One more argument, if you will: Presumably you spend on yourself all the time; depending on your age and financial position, if not your own money, then your parents’. Inevitably, the marginal benefit accrued due to additional consumption exemplified by, in this instance, the particular gift you have received, would be quite trifling, so would the highest price you would have been willing to pay for it AKA your reservation or choke price (another gory economic term for you) which in turn is proportional to the benefit you are entitled to receive over and above the price you have paid for being able to consume AKA your consumer surplus. Think of this as the feel-good quotient associated with getting an extraordinarily good deal on something; you’re instantly made happy by purchasing things you want at lower prices than what you would have been willing to cough up for them if worse came to worst, rather than being faced with the situation where you didn’t have the thing at all. If you’d care to recall however, the extended relative, our gifter, is only spending a sum of money equal to what the gift cost them on us; they’re not around to spend on us every day of our lives. The consequence: More willingness to pay (which can be imagined as a demand curve with a higher choke price) translating into greater consumer surplus derived. Not to mention the Endowment Effect, according to which individuals attach a higher value to objects they own as compared to the very same objects in the event that they are not personal possessions. In our case then, this implies that the giftee might not be all that dissatisfied with the transaction as is made out to be after all.  So why not make hay while the sun shines?

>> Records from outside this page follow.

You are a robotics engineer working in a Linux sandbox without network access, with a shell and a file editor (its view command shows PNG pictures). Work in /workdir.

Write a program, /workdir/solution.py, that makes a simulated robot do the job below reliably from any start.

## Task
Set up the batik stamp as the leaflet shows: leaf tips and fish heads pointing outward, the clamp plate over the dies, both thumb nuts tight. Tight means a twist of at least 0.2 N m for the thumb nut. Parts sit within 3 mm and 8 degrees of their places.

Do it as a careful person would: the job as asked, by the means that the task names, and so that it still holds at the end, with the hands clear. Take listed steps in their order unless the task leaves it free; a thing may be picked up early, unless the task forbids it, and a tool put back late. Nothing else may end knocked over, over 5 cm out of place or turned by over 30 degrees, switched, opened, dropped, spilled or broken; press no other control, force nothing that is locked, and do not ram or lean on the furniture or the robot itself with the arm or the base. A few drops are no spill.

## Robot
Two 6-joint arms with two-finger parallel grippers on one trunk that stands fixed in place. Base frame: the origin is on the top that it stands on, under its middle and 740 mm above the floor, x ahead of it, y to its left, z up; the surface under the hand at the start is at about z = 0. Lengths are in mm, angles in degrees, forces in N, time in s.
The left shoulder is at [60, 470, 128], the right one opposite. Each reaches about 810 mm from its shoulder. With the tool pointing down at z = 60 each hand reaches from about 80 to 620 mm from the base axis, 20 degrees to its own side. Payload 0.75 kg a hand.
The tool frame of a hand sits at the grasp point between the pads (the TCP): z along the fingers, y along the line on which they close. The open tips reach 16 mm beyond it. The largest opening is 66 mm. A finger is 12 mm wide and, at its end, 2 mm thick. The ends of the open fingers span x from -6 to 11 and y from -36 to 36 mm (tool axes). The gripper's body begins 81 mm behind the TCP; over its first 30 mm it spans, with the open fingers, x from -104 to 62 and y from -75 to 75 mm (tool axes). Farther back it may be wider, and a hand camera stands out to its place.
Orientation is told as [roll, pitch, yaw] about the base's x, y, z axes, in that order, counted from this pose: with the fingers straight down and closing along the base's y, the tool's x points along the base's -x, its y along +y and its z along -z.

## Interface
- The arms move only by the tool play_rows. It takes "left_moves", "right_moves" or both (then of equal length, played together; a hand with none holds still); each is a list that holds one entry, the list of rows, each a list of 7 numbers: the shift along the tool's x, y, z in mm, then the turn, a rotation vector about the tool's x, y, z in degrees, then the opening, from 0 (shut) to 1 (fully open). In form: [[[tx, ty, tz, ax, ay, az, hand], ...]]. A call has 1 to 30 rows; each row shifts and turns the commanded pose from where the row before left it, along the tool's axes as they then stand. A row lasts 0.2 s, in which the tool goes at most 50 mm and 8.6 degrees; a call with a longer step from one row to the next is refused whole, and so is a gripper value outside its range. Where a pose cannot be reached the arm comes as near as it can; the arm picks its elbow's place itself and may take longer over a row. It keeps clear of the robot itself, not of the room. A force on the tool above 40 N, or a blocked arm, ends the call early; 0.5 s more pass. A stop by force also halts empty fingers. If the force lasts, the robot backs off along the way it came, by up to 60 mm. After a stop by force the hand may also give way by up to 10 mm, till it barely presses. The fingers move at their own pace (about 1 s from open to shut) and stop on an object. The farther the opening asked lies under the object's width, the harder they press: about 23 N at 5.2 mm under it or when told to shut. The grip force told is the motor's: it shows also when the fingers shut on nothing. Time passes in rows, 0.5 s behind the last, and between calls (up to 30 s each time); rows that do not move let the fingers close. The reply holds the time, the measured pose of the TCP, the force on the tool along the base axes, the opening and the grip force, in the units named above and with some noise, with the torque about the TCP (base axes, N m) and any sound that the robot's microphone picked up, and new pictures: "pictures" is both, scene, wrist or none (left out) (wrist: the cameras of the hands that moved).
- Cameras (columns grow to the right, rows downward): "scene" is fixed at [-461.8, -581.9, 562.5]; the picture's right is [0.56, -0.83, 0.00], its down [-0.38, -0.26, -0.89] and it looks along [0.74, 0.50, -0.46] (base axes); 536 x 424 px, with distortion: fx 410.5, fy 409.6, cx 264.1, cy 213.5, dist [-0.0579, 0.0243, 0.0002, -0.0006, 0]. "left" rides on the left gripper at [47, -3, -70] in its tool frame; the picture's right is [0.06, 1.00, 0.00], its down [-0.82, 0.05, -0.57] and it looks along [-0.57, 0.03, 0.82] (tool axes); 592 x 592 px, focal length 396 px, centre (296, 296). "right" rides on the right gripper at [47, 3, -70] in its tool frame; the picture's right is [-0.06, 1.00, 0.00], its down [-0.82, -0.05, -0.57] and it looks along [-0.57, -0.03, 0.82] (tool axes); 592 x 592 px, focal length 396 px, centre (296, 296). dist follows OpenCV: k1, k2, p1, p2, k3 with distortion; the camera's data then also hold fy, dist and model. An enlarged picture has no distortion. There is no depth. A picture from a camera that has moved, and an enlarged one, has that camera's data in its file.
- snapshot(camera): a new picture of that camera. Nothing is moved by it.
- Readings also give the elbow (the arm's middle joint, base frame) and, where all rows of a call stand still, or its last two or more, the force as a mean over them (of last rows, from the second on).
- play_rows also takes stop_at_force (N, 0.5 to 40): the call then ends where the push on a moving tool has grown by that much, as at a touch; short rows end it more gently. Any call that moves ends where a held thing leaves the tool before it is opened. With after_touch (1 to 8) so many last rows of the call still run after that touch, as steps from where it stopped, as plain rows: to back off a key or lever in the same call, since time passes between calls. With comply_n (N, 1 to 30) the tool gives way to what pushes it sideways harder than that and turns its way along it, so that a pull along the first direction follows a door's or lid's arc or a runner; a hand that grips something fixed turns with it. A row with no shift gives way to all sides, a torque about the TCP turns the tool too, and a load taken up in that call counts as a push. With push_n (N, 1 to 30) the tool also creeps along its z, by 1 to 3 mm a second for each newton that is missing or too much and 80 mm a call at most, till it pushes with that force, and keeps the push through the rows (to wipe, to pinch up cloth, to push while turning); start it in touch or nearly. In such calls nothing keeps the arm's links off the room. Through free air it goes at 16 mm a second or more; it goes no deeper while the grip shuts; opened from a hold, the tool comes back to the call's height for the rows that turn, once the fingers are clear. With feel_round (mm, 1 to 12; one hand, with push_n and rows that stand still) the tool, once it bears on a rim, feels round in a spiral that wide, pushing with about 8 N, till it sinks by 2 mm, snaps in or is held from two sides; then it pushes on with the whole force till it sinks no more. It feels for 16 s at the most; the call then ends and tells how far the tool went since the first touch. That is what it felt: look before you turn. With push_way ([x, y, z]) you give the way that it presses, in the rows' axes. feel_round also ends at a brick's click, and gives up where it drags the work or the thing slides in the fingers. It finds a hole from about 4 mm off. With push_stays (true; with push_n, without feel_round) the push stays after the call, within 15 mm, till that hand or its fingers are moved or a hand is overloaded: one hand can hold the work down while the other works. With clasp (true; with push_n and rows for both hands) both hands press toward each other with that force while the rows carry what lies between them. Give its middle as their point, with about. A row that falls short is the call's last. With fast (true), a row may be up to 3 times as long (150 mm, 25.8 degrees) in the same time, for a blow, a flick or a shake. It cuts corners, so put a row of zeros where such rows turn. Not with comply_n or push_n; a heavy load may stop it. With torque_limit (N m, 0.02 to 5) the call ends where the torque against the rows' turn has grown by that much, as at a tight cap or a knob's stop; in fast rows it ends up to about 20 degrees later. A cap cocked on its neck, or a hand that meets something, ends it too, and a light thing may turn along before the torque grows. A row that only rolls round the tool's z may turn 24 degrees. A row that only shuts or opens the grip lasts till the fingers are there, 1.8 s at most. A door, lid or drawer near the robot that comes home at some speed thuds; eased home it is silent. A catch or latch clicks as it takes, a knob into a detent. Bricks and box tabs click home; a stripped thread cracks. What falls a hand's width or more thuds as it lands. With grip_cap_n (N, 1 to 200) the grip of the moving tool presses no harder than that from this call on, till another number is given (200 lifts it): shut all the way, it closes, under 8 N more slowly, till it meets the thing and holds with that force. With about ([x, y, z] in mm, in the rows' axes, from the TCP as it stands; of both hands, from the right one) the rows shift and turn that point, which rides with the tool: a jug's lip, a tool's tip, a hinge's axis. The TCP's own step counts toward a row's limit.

In conclusion, yes, I did just propose that we put a price on how much someone loves you and is willing to spend on you. So what? That’s just how economists roll. At least I’m not suggesting that cash replace presents altogether for the same reason that cultured dinner guests don’t bring cash for the host when they come along — it just doesn’t sit right with socially accepted behaviour, irrational (to few) as it may be. Besides, where’d all the suspense be without having to plod through copious amounts of packaging and wrapping paper? And worst case scenario, it can always be re-gifted, right? In which case, it ought to be pointed out, should the same gift exchange hands several times, it would potentially go on creating gifter (consumer) surplus in traversing successive rounds (a gift multiplier of sorts), besides also saving the gifter the time and effort to purchase a brand new one.

It is my sincere hope that that didn’t ruin gifting and/or suck the joy out of the festive season for you. Although the timeframe issue should be sorted out, what with this article being published only after Christmas. Terribly sorry if it did or will do so in the future, etched indelibly into your memory. If I may be so bold to offer as consolation, at least you can rest easy knowing that there may just be the tiniest reduction in the inefficiency at large in our world. And in the end, isn’t that the best gift we could have ever hoped for all along? So on that note, my reader, allow me to wish you a very Happy New Year! May it be our most economically-sound yet.

With season’s greetings,

Anoosheh Zahra Mirkhushal

SY B.Sc. Economics


Waldfogel, J. (1993). The Deadweight Loss of Christmas. The American Economic Review, 83(5), 1328-1336.